Cara Membaca MSDS (Material Safety Data Sheet) pada Bahan Kimia


Jejaring Kimia - MSDS (Material Safety Data Sheet) merupakan lembaran yang ditujukan untuk membantu para pengguna laboratorium kimia untuk mengenal akan potensi bahaya yang mungkin timbul terhadap penggunaan bahan kimia. MSDS berisikan sifat-sifat fisika dan kimia dari bahan seperti titik leleh, titik didih, reaktivitas dan lain-lain. MSDS juga berisikan tata cara dalam menangani jika sewaktu-waktu terjadi kecelakaan dalam keadaan darurat.

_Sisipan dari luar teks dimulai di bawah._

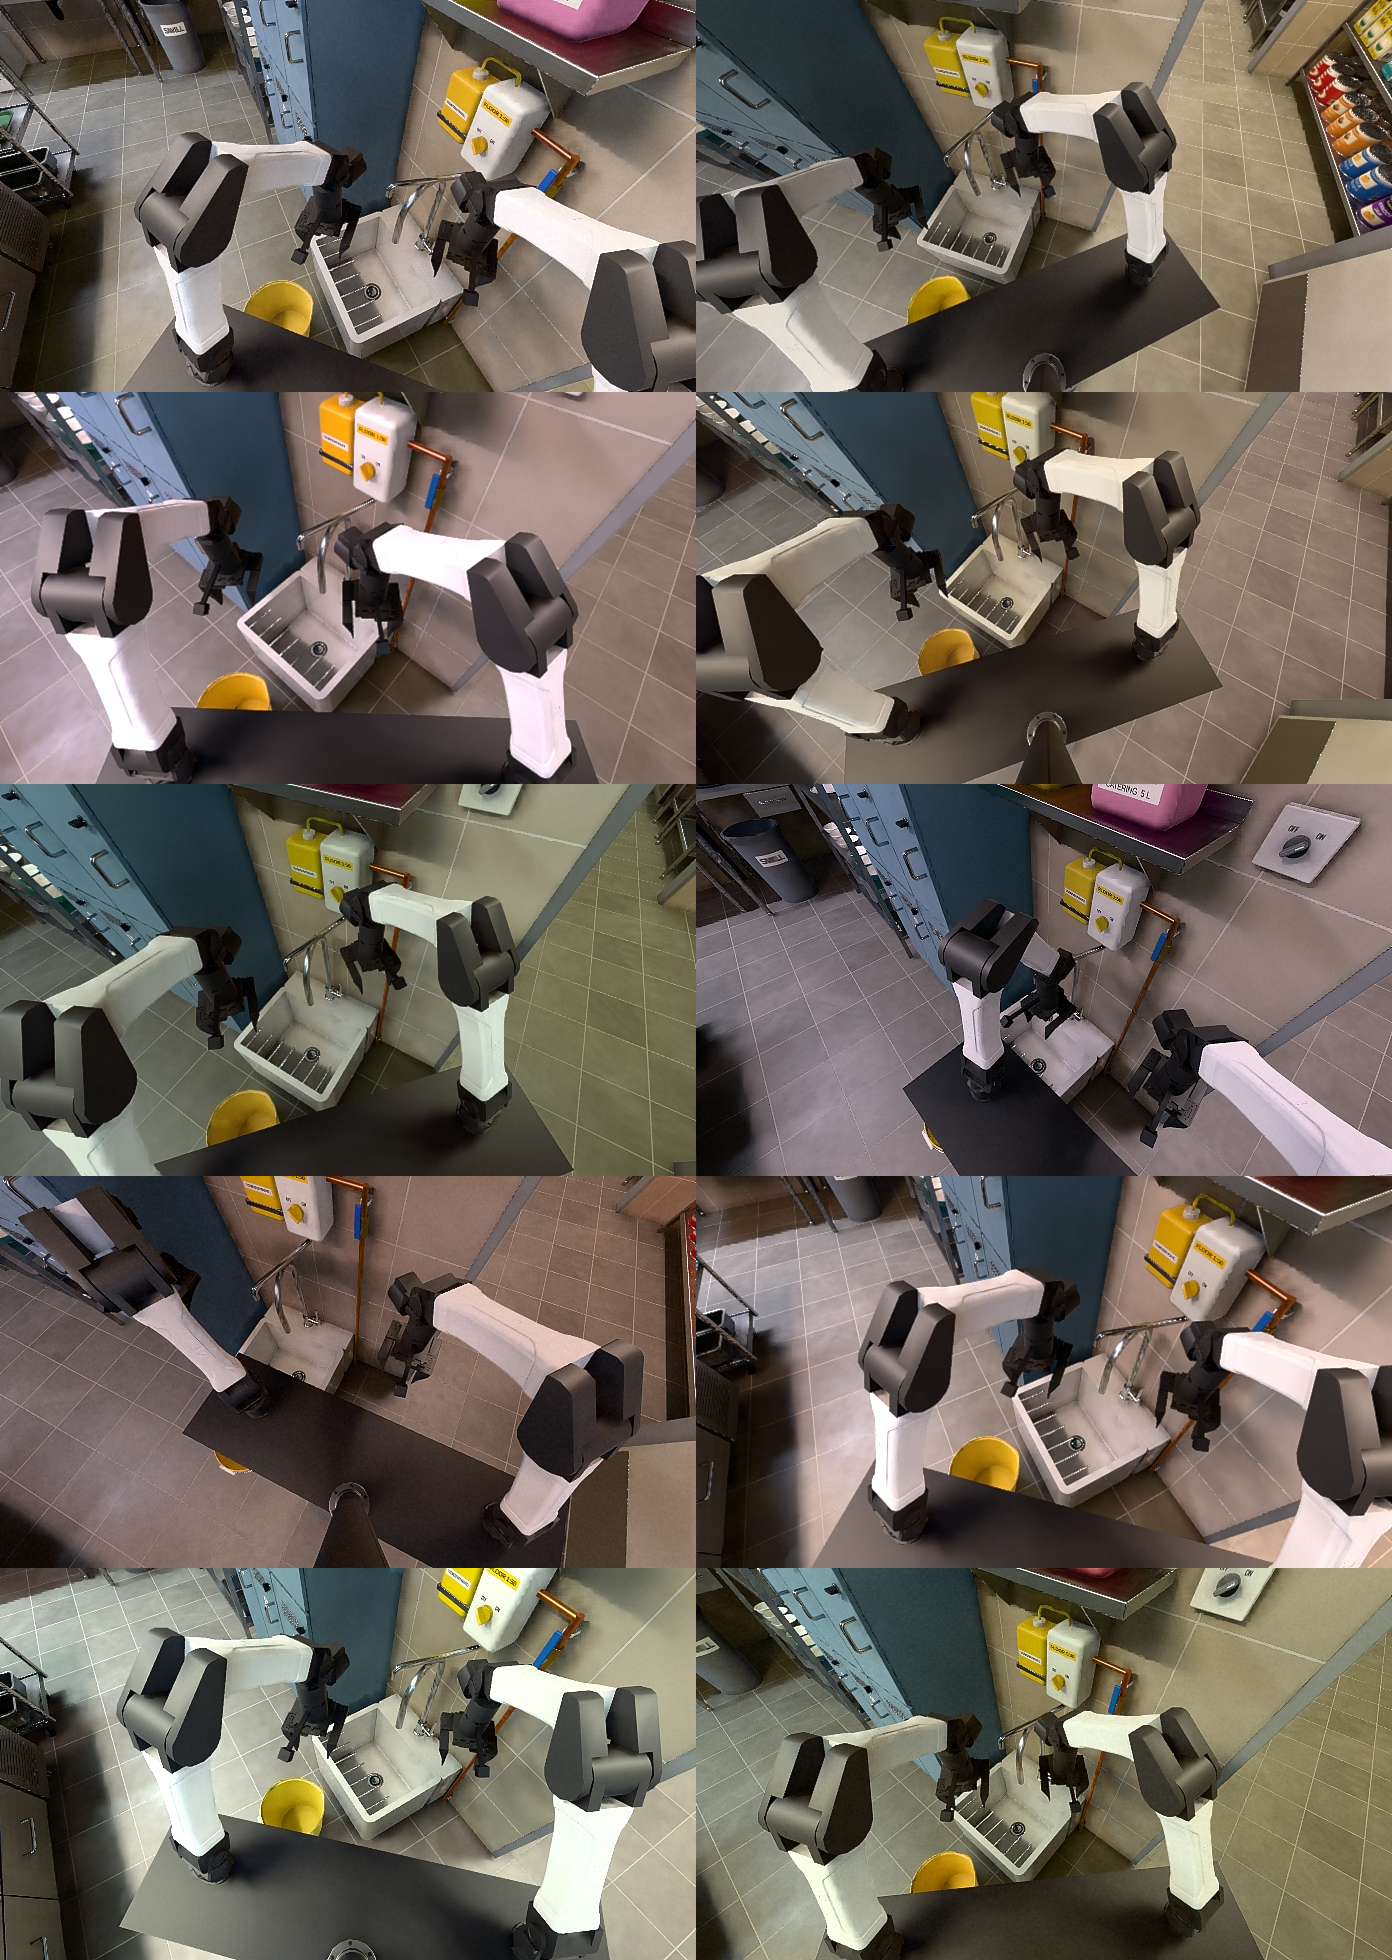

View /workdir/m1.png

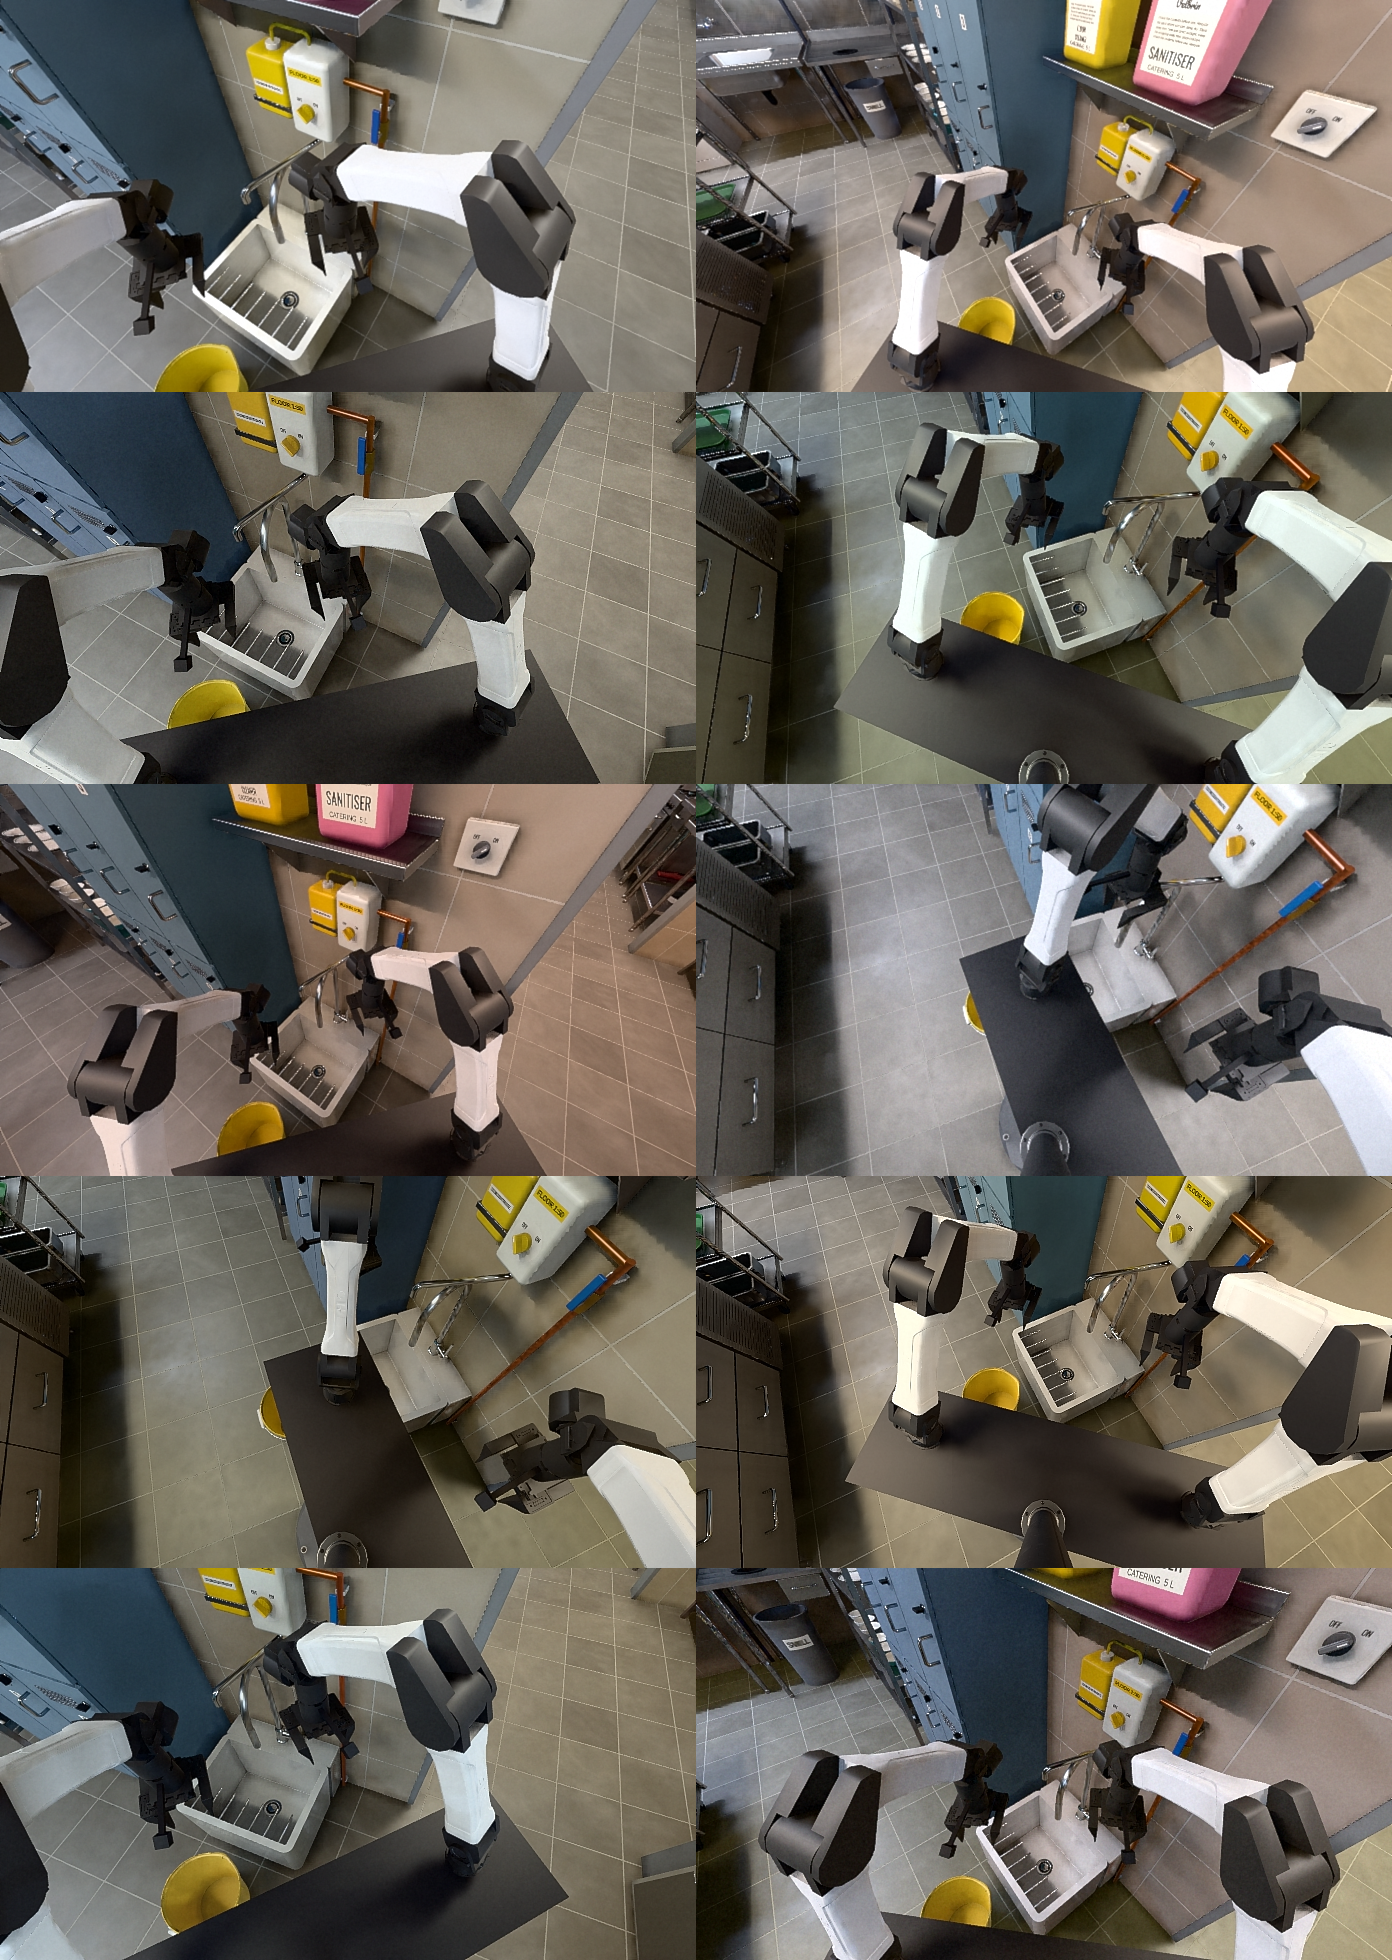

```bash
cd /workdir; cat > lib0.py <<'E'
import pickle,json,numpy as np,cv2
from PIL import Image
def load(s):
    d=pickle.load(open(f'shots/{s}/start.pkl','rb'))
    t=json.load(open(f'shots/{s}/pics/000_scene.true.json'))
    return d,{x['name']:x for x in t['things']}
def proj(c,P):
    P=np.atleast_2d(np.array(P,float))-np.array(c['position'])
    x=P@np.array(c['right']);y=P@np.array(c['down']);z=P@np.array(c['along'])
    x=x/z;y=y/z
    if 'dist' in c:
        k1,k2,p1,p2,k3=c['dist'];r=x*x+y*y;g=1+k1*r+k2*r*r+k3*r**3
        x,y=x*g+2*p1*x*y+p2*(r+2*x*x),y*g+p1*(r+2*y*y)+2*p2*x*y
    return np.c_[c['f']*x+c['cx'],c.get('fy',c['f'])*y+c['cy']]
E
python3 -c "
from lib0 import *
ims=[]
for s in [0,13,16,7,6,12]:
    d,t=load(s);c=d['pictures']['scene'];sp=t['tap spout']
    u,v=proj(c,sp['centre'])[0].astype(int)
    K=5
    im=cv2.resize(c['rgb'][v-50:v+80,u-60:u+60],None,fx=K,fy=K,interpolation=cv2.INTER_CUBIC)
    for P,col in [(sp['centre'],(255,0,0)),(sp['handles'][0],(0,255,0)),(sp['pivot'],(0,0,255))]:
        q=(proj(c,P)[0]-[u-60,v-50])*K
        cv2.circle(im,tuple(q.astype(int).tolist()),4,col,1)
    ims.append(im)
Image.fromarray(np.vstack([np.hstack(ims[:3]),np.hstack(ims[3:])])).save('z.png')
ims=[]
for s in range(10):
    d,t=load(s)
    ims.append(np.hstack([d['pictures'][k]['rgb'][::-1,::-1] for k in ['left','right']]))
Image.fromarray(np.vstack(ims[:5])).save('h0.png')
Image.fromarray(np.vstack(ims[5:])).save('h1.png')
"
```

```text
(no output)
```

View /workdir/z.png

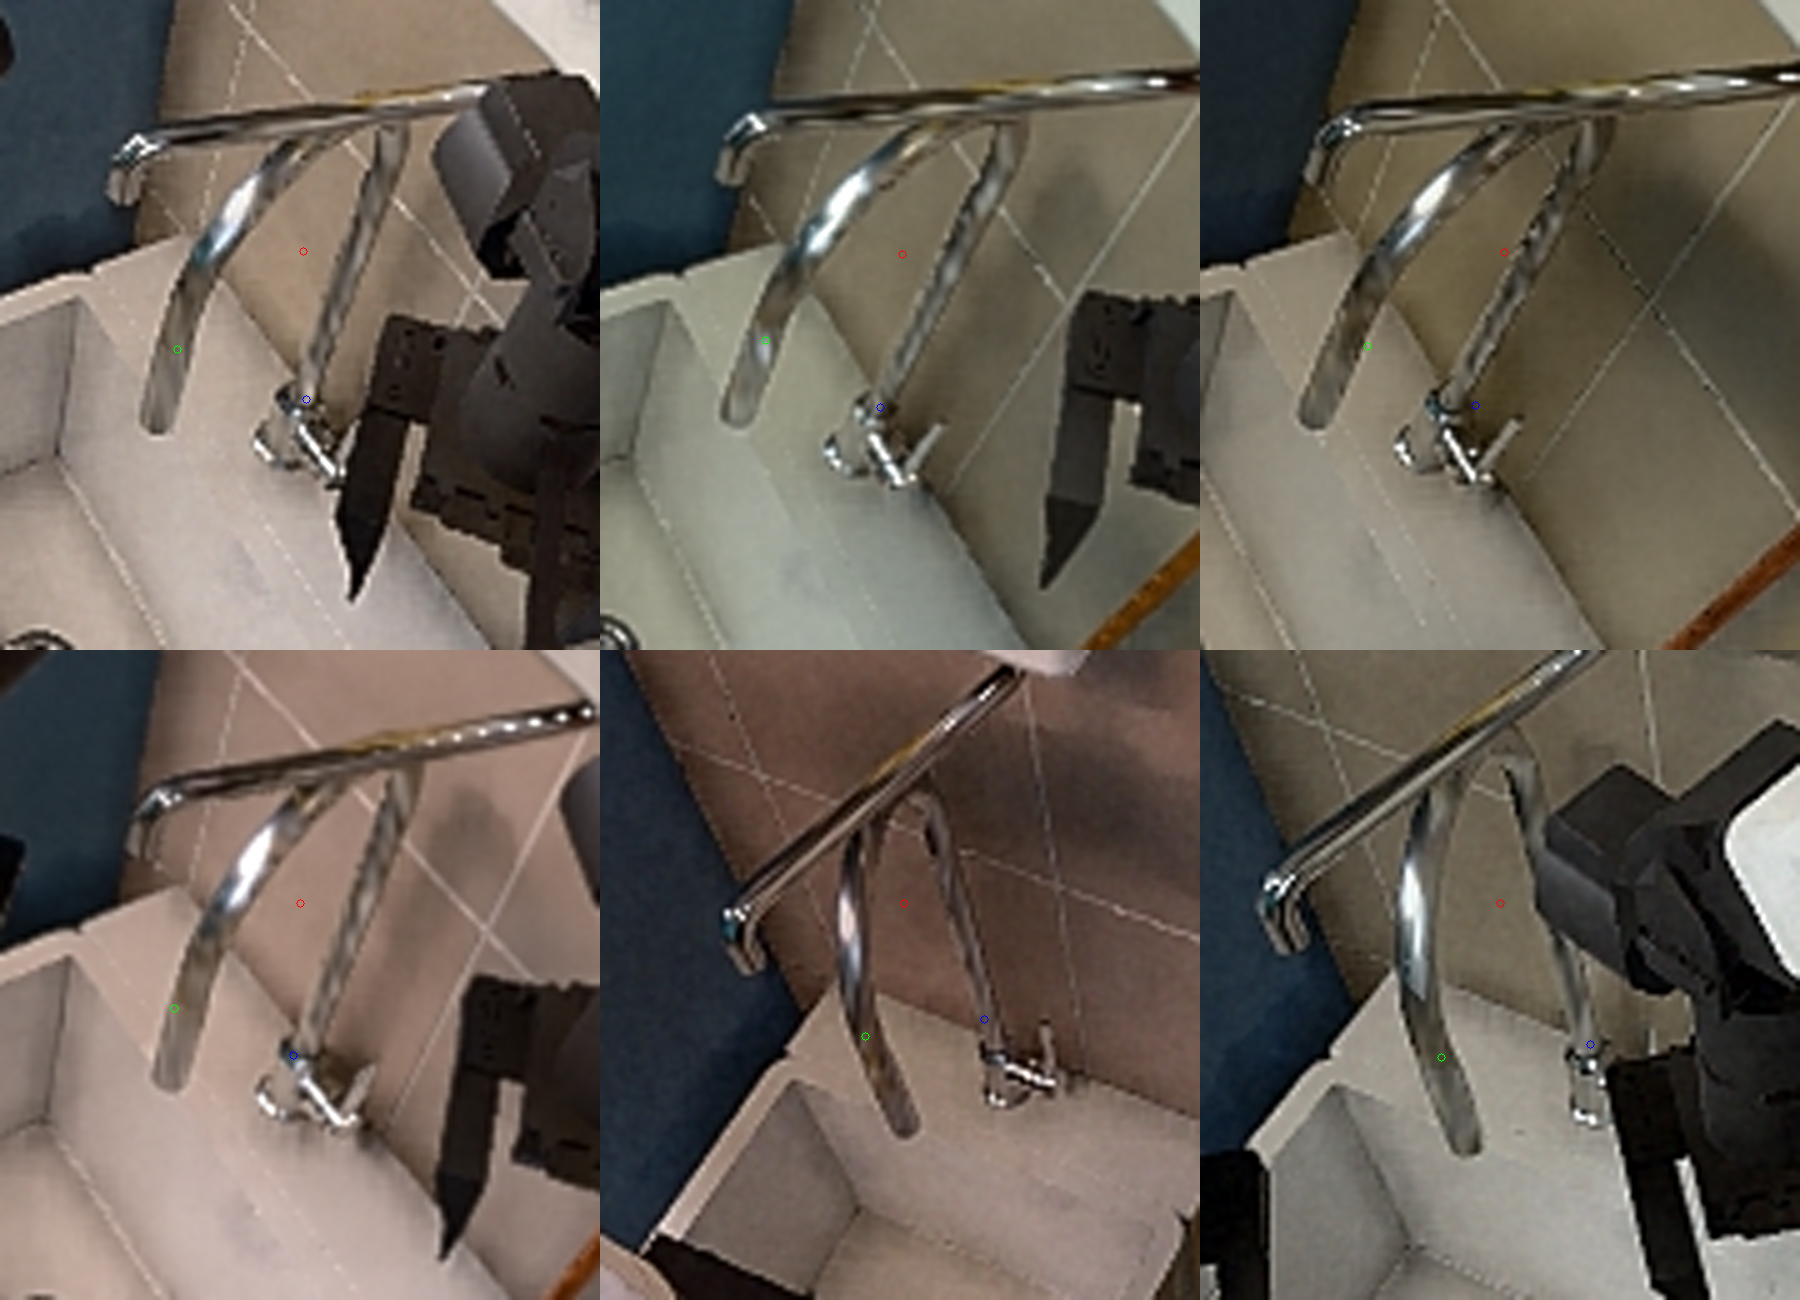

Jika Anda ingin mengetahui MSDS suatu bahan kimia, Anda juga dapat mengunjungi situs onlinenya di MSDS Solutions | http://www.msds.com dengan cara memasukkan pabrikan dan nama bahan kimia tersebut. Setiap bahan kimia mempunyai informasi MSDS yang berbeda-beda.

Berikut screen shoot MSDS sebuah bahan kimia.



Lembaran MSDS (Material Safety Data Sheet) terdiri dari 16 bagian (section), yaitu sebagai berikut:

Section #1 Chemical Product and Company Identfication

Bagian 1 lembaran MSDS berisi informasi mengenai nama produk, nomor katalog, nama kimia, asal pabrik, dan nomor telepon dalam keadaan darurat yang dapat dihubungi

Section #2 Composition, Information on Ingredients

Bagian 2 lembaran MSDS berisi informasi mengenai nama kimia, kadar kandungan senyawa, simbol bahaya, dan golongan resiko

Section #3 Hazards Identification

Bagian 3 lembaran MSDS berisi informasi mengenai penampakan secara fisik, potensi bahaya terbesar yang dapat ditimbulkan oleh bahan kimia. Organ-organ yang dapat terkena resiko dan jenis bahaya yang ditimbulkan juga dijelaskan pada bagian ini.

Section #4 First Aid Measures

Bagian 4 lembaran MSDS berisi informasi mengenai tindakan pertama yang harus dilakukan apabila menjumpai bahaya seperti ini. Contoh pada mata: jika mata terkena bahan kimia yang bersangkutan, maka segera diguyur dengan air selama paling sedikit 15 menit.

Section #5 Fire Fighting Measures

Bagian 5 lembaran MSDS berisi informasi mengenai alat pemadam kebakaran yang sesuai dengan bahan kimia ini. Alat pemadan kebakaran yang sesuai misalnya bahan kimia kering (dry chemical), karbondioksida padat, atau busa (foam)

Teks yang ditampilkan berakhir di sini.